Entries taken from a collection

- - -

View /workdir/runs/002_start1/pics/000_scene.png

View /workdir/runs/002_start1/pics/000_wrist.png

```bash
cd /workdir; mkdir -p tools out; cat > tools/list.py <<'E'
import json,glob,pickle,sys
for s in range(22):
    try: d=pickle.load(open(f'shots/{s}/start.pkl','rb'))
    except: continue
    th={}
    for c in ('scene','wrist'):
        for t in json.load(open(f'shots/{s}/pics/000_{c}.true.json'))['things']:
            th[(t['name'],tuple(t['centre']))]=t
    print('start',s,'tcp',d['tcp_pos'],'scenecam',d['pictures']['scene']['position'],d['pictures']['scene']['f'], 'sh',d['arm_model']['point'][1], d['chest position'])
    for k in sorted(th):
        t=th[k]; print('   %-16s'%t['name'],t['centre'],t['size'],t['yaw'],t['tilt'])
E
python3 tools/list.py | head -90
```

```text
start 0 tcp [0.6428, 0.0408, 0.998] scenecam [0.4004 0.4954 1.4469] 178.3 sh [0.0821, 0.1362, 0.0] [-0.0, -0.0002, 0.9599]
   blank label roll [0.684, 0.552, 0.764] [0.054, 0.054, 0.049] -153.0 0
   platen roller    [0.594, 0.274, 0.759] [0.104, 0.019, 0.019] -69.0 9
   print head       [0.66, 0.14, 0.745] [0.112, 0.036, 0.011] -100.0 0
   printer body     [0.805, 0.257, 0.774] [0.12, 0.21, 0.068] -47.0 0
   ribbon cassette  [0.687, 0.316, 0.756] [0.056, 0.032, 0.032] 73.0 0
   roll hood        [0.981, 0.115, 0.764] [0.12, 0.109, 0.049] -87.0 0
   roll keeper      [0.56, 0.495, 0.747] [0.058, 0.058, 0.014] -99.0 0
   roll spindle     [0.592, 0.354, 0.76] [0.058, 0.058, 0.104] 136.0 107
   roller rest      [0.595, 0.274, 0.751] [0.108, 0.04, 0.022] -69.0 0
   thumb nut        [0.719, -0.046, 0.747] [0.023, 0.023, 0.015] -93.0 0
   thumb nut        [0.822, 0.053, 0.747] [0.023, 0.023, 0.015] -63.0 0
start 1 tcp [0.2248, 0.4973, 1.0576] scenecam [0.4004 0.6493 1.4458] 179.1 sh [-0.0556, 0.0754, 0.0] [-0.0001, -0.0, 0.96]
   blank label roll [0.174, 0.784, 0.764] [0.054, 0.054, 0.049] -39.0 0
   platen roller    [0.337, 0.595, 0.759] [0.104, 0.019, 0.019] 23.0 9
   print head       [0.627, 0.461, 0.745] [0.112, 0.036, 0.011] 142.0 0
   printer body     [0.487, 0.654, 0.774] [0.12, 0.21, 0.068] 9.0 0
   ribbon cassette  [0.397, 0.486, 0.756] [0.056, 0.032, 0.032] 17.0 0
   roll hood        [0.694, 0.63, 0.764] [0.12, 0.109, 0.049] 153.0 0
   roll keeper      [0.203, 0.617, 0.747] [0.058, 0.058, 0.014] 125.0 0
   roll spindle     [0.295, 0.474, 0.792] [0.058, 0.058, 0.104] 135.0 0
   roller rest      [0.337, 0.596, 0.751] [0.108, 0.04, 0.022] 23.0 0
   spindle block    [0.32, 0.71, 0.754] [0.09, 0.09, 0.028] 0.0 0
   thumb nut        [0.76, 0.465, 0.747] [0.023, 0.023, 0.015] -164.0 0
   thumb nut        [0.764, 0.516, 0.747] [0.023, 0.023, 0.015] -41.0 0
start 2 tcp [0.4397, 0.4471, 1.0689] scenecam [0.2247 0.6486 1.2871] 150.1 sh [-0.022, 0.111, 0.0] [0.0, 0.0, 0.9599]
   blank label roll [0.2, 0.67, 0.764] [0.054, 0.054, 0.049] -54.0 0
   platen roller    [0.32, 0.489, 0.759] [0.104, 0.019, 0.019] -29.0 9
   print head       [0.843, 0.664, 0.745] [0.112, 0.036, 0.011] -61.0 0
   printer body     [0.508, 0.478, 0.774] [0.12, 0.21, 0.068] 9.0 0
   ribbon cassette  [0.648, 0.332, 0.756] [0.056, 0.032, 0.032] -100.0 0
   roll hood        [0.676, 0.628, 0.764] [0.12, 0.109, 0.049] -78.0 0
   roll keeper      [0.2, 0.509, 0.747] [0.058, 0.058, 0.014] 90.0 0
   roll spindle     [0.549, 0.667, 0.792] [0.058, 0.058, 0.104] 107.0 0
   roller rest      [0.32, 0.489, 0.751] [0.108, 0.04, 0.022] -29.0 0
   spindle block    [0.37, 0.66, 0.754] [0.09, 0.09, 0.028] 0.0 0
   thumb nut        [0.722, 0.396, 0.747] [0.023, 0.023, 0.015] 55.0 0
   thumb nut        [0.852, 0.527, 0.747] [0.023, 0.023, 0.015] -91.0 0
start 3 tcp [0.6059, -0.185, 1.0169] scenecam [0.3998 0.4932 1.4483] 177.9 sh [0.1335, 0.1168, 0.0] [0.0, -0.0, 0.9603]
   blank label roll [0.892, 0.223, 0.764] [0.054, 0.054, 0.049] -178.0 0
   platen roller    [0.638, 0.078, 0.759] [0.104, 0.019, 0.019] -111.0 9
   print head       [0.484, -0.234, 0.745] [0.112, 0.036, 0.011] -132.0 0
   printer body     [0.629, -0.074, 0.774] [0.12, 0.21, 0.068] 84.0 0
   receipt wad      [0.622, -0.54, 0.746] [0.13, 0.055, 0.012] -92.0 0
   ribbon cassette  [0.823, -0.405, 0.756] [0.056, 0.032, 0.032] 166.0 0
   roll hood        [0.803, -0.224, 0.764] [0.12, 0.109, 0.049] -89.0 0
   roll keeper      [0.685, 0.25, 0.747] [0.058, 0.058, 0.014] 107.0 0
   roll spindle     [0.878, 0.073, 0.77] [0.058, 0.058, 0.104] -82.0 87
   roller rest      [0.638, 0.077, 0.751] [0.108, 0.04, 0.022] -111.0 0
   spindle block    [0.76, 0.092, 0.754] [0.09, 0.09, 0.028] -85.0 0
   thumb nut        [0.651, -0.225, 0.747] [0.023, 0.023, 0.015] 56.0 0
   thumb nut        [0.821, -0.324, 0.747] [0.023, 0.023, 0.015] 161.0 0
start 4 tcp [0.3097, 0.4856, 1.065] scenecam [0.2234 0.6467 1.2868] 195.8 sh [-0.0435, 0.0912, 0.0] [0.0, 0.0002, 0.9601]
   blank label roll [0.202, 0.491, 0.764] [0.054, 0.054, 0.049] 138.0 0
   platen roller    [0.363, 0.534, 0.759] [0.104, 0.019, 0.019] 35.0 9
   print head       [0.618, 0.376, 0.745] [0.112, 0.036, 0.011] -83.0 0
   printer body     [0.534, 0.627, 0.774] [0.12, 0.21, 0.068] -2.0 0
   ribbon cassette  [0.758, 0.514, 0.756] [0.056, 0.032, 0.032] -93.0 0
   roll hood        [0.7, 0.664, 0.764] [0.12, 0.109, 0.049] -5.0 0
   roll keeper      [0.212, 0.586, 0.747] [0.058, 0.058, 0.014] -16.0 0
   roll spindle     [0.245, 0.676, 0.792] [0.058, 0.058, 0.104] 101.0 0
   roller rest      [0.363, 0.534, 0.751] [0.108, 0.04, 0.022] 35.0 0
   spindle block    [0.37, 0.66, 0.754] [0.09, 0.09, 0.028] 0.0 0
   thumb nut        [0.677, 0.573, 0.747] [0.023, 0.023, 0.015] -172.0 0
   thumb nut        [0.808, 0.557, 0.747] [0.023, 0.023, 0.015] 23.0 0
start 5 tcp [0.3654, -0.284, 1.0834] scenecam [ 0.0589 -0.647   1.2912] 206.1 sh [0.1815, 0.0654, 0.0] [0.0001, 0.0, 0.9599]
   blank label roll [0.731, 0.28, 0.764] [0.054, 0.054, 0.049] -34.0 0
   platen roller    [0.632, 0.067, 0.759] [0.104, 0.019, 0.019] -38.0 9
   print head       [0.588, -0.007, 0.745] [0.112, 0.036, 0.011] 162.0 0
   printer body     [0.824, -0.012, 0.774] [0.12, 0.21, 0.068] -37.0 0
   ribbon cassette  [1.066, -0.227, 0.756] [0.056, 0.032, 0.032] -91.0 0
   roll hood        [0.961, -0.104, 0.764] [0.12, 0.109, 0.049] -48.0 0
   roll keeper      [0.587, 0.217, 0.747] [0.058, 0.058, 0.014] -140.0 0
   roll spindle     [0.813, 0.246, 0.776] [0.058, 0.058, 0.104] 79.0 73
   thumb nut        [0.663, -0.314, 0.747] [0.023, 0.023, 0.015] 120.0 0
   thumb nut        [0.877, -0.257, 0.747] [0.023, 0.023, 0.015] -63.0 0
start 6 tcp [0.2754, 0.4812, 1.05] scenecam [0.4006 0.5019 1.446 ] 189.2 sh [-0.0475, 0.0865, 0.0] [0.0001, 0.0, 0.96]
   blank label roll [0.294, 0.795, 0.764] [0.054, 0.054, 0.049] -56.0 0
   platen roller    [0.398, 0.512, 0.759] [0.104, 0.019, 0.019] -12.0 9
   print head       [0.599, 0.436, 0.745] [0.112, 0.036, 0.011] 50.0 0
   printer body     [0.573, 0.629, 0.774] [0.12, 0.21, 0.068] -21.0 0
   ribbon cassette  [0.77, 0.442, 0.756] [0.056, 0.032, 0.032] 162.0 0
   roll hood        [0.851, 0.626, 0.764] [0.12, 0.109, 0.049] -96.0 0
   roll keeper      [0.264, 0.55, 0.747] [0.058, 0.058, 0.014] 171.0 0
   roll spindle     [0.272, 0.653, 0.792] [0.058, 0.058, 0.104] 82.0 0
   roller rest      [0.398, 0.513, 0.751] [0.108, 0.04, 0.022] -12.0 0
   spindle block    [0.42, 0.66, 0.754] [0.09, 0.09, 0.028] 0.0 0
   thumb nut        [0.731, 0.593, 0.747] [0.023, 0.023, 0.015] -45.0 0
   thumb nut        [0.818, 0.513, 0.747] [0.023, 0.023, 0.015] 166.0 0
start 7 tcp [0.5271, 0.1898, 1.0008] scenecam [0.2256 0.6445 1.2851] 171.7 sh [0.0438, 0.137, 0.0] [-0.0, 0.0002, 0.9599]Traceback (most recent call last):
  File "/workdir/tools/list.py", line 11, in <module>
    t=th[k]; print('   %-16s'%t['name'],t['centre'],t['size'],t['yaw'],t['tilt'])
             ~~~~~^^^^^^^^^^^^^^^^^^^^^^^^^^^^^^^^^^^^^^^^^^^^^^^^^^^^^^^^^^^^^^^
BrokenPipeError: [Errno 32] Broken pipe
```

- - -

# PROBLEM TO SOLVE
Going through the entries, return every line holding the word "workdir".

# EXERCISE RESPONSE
View /workdir/runs/002_start1/pics/000_scene.png
View /workdir/runs/002_start1/pics/000_wrist.png
cd /workdir; mkdir -p tools out; cat > tools/list.py <<'E'
  File "/workdir/tools/list.py", line 11, in <module>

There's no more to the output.